Israeli and Palestinian leaders are not invited to the May ministerial meeting, but will be asked to attend the fall parley. Ayrault said he hoped that Netanyahu would get on board with the process by the time the fall peace conference is held. Netanyahu told Ayrault that he opposed the idea of a French led internationalized peace process, given that the only thing standing in the way of renewed negotiations was Abbas’s refusal to hold direct talks. “Our experience with history shows that only this way did we achieve peace with Egypt and Jordan and that any other attempt only makes peace more remote and gives the Palestinians an escape hatch to avoid confronting the root of the conflict which is non-recognition of the State of Israel,” Netanyahu told his weekly cabinet after the meeting.

“They simply avoid negotiating with us as part of their desire to avoid resolving the root of the conflict, which is recognizing the national state of the Jewish People, i.e. the State of Israel,” Netanyahu said. Ayrault told reporters he was not surprised by Netanyahu’s words, because his opinion had already been well publicized in the media in advance of his arrival. His description is correct, Ayrault said, Netanyahu is waiting for Abbas to respond to his invitation for talks, but this is not a new situation. The status quo cannot continue, so something else must happen, such as an internalized process that would include confidence building measures to bring both sides to the table.

“I know that Netanyahu does not agree. What I explained to him, is that things will happen in two stages, first the ministerial meeting and then a peace conference with the Israelis and the Palestinians to find a way out of this frozen situation,” Aryault said. During their conversation he stressed to Netanyahu the importance of French-Israeli ties. “I came with a clear message, one that has always been true for me in my heart, of close friendship toward Israel. I told this to Netanyahu immediately,” Aryault said. He added that he stressed that France believed that Israel had a right to live in peace and security alongside a sovereign Palestinian state with permanent borders. Aryault said he reminded Netanyahu that France had looked out for Israel’s security concerns during the Iran talks last year.

It is out of concern for Israel’s security that France wants to push forward a new initiative, he said. The threats that could prevent a two-state solution from occurring have grown, he said. The absence of direct talks, continued settlement building and violence against both Israelis and Palestinians have imperiled such a solution, Aryault said. The lack of progress has fueled frustrations, which in turn has fed a growing anger and is slowly killing any sense of hope, he said. The peace process must be renewed before it is to late, he said. On May 25th, five days prior to the ministerial meeting, the Quartet is expected to issue a report on the situation that will be the basis for some of the work that will be done during the Paris talks on the 30th, Aryault said.

Among the items on the agenda is the creation of working groups to diagnose the problem, he said.

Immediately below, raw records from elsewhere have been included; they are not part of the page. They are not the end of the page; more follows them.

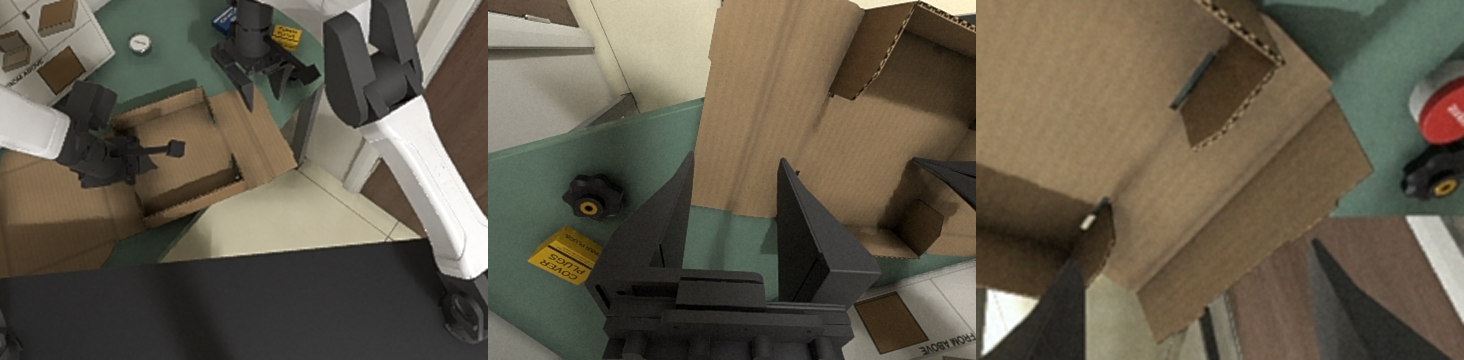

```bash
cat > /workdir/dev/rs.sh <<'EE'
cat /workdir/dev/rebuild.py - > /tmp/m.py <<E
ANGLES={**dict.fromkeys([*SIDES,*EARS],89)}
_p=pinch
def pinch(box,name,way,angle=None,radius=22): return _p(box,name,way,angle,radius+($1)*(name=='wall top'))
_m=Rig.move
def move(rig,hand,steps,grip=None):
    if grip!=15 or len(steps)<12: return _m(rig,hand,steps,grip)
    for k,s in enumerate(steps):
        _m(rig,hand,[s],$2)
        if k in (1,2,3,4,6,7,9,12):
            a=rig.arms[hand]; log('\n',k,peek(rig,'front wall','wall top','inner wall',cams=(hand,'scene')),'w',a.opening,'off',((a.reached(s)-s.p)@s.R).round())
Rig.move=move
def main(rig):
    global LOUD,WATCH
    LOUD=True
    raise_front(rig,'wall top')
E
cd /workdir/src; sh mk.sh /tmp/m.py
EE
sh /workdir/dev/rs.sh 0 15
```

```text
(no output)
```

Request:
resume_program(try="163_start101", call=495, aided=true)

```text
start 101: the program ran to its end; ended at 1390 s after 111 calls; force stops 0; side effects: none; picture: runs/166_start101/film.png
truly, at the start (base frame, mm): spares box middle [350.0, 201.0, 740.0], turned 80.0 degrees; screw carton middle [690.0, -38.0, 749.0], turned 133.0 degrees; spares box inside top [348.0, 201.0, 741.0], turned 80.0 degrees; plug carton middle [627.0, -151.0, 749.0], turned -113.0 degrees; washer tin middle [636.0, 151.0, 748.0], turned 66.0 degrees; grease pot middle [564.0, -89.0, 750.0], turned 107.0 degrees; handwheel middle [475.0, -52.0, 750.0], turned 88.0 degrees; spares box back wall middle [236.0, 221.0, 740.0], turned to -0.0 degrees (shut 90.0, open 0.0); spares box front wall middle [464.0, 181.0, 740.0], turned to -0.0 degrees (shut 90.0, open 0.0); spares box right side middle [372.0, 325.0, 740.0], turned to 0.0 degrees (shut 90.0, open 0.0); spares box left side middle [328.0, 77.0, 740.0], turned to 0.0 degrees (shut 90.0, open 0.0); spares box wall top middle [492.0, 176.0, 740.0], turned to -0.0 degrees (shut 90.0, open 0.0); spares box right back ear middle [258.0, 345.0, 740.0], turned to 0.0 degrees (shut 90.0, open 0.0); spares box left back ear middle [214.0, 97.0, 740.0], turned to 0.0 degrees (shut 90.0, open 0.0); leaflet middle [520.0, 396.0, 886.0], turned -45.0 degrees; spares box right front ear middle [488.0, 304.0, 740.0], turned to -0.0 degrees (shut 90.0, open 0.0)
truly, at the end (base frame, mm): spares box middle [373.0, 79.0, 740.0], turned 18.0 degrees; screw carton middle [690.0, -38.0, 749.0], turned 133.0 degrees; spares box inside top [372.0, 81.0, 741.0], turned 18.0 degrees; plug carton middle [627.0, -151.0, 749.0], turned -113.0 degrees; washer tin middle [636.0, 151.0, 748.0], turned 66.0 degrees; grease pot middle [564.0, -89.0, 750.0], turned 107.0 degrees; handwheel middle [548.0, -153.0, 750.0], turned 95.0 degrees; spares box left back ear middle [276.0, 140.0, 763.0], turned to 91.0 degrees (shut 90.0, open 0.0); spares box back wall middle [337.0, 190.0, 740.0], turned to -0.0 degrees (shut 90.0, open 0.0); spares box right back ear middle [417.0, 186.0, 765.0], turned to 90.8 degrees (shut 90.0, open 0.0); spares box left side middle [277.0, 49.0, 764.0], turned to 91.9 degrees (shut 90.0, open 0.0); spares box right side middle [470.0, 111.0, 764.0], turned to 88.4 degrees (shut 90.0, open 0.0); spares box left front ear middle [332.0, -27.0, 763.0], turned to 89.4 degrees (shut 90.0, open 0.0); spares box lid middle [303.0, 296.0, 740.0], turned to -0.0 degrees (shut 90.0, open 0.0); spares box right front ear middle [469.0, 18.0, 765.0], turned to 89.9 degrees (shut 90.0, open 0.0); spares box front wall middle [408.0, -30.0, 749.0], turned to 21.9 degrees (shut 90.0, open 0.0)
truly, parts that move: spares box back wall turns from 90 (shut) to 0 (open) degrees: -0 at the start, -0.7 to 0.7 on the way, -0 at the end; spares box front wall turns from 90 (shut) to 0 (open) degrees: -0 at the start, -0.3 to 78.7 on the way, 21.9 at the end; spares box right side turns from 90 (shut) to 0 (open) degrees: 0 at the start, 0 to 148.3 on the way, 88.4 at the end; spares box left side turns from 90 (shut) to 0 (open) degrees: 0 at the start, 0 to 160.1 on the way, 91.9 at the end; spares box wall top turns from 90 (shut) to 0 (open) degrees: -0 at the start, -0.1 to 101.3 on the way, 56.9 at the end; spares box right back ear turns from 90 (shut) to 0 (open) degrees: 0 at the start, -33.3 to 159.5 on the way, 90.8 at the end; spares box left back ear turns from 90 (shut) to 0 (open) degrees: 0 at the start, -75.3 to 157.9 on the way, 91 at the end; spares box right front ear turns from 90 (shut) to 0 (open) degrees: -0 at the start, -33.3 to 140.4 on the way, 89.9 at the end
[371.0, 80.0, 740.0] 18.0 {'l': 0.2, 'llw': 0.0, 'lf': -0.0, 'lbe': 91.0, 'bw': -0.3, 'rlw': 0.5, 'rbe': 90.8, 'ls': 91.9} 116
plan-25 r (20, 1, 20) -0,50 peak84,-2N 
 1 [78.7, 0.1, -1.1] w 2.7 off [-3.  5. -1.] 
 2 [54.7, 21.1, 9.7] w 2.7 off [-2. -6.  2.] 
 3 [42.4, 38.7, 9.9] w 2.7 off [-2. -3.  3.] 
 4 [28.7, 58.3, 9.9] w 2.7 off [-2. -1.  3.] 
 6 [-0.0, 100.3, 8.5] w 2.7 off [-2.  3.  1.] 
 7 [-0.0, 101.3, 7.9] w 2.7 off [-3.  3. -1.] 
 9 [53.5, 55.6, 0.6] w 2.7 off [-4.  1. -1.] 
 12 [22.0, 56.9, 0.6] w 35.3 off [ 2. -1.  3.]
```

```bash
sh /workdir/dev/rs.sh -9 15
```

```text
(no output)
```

The list of attendees from different countries has yet to be finalized, he said. The United States, which has brokered all past peace processes, including the last one that fell apart in April 2014, has yet to confirm its participation or even to state its support for the process. US Secretary of State John Kerry spoke with both Abbas and Netanyahu by telephone prior to Aryault’s arrival in Israel on Saturday night. The French foreign minister told reporters on Sunday that the US’s participation was important and that it would be willing to rearrange the date of its ministerial meeting to accommodate the schedule of US attendees. “The issue here won’t be a technical one,” he said.